İSRAİL’İN MESCİDİ AKSA OPERASYONU

İSRAİL’İN MESCİDİ AKSA OPERASYONU

                                                     

İsrail güvenlik güçlerinin mübarek bir günde Mescid-i Aksa ’ya fütursuzca baskın düzenlemeleri Siyonist düşünce atlasının işgal stratejisini ortaya koyan,  uzun vadeli etkileme katsayısı hesaplanarak planlanmış, her yönüyle vahim ve üzerinde ciddiyetle durulması gereken dehşet boyutunda bir gelişmedir.

 

Bundan hedeflenen asıl ana amaç, şiddeti körüklemek vasıtasıyla Kudüs’ü istikrarsızlaştırmak ve 144.000 metrekarelik Mescidi Aksa’nın yer aldığı ve tüm Müslümanların kutsalı olan bölgede kendilerine müdahale konusunda meşruiyet kazandırarak en nihayetinde bu kutsal mekânın yıkılması ve yerine üçüncü mabedin inşa edilebilmesi planı yatmaktadır.

 

Siyonist İsrail’in adım adım bugünkü duruma gelmesinin en önemli nedeni hiç şüphesiz arkasındaki uluslararası güç odağıdır. İşte bu nedenle, Birleşmiş Milletler başta olmak üzere, birçok kuruluş işgal altındaki topraklarda yer alan tüm Müslümanların kutsalı olan Mescidi Aksa’ya yapılan saldırıya karşı sessiz durmayı yeğlemektedir.

 

Siyonist işgal güçleri, Nazi Almanya’sı döneminde kurulan Dachau Toplama Kampı’nı çağrıştıran sistematik uygulamalarla, Filistinlileri abluka altına alarak psikolojik baskı altında tutmaya çalışmaktadırlar. Bunun en son örneği Mescidi Aksa’da yaşanan vahim olaydır.

 

İsrail, Ortadoğu’da Müslümanı Müslümana kırdırarak amacına daha kolay yoldan ulaşmaya çalışmaktadır. İsrail’in bu tehlikeli uygulamalarına gerçek manada irade ortaya koyabilmek için Müslümanların birlik ve beraberlik içerisinde hareket etmeleri artık kaçınılmaz bir vakıadır.

 

Siyonist işgal güçleri Müslümanların kutsalı olan mekâna örgütlü ve sistematik yöntemle baskın düzenleyerek amacına ulaşmaya çalışmaktadır.
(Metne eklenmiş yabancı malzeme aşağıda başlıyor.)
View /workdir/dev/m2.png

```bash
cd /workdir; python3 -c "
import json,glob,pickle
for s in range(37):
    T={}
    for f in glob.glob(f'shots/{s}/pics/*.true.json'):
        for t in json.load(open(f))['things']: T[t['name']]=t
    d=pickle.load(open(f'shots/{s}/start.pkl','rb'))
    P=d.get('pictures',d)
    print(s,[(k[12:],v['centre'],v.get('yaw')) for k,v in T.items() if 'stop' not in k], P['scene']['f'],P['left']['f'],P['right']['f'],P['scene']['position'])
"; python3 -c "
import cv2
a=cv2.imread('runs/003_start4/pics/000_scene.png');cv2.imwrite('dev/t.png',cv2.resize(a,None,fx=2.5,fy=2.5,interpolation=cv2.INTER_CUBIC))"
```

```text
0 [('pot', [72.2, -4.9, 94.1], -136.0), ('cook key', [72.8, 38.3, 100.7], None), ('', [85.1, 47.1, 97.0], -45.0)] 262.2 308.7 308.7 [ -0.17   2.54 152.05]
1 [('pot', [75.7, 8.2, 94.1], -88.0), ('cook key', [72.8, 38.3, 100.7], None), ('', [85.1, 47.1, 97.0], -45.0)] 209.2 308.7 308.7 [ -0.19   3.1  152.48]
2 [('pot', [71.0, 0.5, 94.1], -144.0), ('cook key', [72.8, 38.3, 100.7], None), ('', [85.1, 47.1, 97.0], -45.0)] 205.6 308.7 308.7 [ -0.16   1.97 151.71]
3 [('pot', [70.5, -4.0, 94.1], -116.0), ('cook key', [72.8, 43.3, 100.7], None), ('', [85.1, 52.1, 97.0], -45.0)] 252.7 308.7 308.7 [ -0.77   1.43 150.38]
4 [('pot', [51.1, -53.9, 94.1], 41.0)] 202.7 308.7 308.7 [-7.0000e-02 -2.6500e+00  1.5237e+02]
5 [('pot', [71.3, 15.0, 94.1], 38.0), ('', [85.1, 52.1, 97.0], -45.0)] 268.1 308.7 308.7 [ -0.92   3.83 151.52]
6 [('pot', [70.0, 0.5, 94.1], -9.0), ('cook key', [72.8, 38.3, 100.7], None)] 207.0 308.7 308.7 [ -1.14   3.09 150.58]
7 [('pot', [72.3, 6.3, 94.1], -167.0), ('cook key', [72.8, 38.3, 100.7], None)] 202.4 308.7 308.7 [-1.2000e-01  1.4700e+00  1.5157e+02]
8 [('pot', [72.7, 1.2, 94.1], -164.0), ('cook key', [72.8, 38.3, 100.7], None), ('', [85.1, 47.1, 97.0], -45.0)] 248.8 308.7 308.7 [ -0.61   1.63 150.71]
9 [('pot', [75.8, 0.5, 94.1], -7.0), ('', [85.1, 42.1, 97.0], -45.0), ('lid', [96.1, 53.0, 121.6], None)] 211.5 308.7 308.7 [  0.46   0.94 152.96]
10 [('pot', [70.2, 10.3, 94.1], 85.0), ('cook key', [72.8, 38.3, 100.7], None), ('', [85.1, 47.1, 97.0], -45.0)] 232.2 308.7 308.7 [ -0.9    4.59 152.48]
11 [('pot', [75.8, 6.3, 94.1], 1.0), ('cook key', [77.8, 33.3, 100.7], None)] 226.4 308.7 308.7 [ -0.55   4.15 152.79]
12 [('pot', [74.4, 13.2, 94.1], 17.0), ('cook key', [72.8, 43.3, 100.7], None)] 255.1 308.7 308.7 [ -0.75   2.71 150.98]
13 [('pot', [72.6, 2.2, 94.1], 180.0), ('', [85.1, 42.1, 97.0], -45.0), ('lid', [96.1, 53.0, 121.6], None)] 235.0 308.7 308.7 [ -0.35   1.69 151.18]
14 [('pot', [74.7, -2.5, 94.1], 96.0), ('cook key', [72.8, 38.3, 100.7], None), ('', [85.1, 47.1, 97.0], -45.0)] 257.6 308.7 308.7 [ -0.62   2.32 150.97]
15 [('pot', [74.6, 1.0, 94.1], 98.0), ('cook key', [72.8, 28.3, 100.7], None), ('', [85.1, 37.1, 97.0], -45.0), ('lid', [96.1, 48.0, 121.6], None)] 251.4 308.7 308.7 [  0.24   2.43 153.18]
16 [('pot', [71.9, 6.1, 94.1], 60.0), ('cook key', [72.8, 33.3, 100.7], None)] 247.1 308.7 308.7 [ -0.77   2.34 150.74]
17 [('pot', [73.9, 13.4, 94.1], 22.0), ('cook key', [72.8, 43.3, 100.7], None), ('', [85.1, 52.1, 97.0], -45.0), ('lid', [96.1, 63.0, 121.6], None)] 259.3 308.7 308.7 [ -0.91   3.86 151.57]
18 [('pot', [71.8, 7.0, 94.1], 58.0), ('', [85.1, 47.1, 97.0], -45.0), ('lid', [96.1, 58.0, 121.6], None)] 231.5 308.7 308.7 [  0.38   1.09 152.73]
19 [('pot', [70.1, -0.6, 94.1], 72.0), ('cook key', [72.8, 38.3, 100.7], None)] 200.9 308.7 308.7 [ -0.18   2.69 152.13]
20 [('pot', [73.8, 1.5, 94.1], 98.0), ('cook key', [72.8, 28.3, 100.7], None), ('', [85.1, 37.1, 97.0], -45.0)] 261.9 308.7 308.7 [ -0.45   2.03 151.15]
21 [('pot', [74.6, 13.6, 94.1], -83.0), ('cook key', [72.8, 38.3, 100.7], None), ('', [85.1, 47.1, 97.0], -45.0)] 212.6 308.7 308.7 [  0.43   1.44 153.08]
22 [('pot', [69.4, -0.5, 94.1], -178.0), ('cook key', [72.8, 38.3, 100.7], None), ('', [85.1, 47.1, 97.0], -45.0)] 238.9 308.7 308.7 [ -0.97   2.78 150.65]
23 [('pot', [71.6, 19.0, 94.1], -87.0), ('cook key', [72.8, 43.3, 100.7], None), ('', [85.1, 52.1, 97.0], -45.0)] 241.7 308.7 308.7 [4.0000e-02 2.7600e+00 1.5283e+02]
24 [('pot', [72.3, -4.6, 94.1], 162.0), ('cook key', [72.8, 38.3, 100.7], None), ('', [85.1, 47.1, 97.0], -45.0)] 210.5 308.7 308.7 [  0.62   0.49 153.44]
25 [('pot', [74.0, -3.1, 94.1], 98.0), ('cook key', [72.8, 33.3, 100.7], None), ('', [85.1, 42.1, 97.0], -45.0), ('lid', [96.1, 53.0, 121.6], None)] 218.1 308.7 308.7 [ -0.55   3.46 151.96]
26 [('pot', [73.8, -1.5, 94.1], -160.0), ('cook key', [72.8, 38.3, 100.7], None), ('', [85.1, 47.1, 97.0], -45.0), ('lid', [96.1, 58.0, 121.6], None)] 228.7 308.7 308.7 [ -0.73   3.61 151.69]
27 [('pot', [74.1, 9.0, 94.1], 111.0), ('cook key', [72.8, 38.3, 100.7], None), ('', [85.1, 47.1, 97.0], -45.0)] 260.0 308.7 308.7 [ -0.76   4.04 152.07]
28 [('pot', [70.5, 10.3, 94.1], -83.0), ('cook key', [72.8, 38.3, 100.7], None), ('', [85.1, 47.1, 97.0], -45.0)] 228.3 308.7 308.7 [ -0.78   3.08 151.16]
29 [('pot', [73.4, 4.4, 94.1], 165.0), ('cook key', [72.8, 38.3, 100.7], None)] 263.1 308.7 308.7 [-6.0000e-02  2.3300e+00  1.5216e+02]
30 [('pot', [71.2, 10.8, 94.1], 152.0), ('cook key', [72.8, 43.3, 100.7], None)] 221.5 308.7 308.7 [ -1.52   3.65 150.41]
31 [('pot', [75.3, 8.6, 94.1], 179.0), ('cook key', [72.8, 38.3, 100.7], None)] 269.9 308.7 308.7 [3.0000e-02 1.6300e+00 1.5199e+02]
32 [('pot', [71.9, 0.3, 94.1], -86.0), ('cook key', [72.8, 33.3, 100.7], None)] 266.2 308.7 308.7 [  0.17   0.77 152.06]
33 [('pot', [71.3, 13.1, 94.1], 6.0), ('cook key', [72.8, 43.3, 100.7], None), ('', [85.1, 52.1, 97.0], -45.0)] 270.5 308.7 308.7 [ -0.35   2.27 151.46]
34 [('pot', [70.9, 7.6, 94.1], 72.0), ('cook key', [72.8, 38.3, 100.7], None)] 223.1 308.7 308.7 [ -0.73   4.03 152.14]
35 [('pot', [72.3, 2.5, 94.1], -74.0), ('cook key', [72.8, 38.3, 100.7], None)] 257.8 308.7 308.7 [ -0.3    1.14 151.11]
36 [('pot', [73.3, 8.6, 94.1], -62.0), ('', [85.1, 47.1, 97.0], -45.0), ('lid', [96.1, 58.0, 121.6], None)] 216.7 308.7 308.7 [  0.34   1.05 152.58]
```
Ama şu da bir gerçek ki Kudüs, Mekke ve Medine gibi imanî bütünleştirici mütemmim cüzün önemli bir parçası olup, Yahudi Sicarii (Siqariqim) politik örgütünün metotları ile Siyonist anlayışın arzuladığı hedefe varmasının mümkün olamayacağı bir gerçektir.

 

Ortadoğu’da, “kuvvet ve şiddet politikası” adına, yeni güç dengesi kurulmaya çalışılırken Bizans stratejilerini uygulamaya çalışan Siyonist güçlerin telafisi mümkün olmayan bu strateji karşısında nasıl bir yola varabilecekleri bir muamma gibi ortada durmaktadır.

 

Nitekim1930’ların “Münih Mantalitesi”nin, kötüyle uzlaşma ve ona taviz verme mantığının gereği olarak, İsrail ile İbrahim Anlaşması bağlamında iyi ilişkiler geliştirmeye çalışan bazı ülkeler Mescid-i Aksa’da yaşanan son gelişmeler ışığında önemli dersler çıkarmaları gerekir düşüncesindeyiz.

 

Sonuç olarak, bir oldubittiye( fait accompli)getirilen akla mugayir yeni İsrail hamlesinin ileride ne gibi sonuçlar doğuracağını şimdiden tahmin etmemek safdillik olsa gerek.

 

Siyonistlerin kabilecilik anlayışıyla yürütmeye çalıştıkları tahakküm politikası ile bir sonuca varabilmeleri asla mümkün değildir. Filistin'de her tarafta yaygınlaştırdıkları utanç duvarları eninde sonunda Berlin Duvarı'nın akıbetine uğrayacaktır.

 

Şimdi ise, çeşitliliğe ve farklılıklara tahammül ve saygı göstermeyen apartheid ırk ayrımcısı anlayışındaki Siyonist İsrail, Mescid-i Aksa’yı cehennem ateşine çevirmeye çalışarak amacına ulaşmaya çalışmaktadır.

 

Evrensel barıştan dem vuran küresel güç odakları ise, bu vahim manzarayı sadece seyretmekle yetinmektedirler.

 

Yeniden Refah Partisi olarak, Siyonist İsrail güçlerinin orantısız güç kullanarak masum insanlara yönelik şiddet politikalarını öncelemeleri asla kabul edilebilir bir durum değildir. Siyonist güç odaklarının nefret ve şiddet politikalarını tasvip etmediğimizi ve telin ettiğimizi ifade etmek isteriz.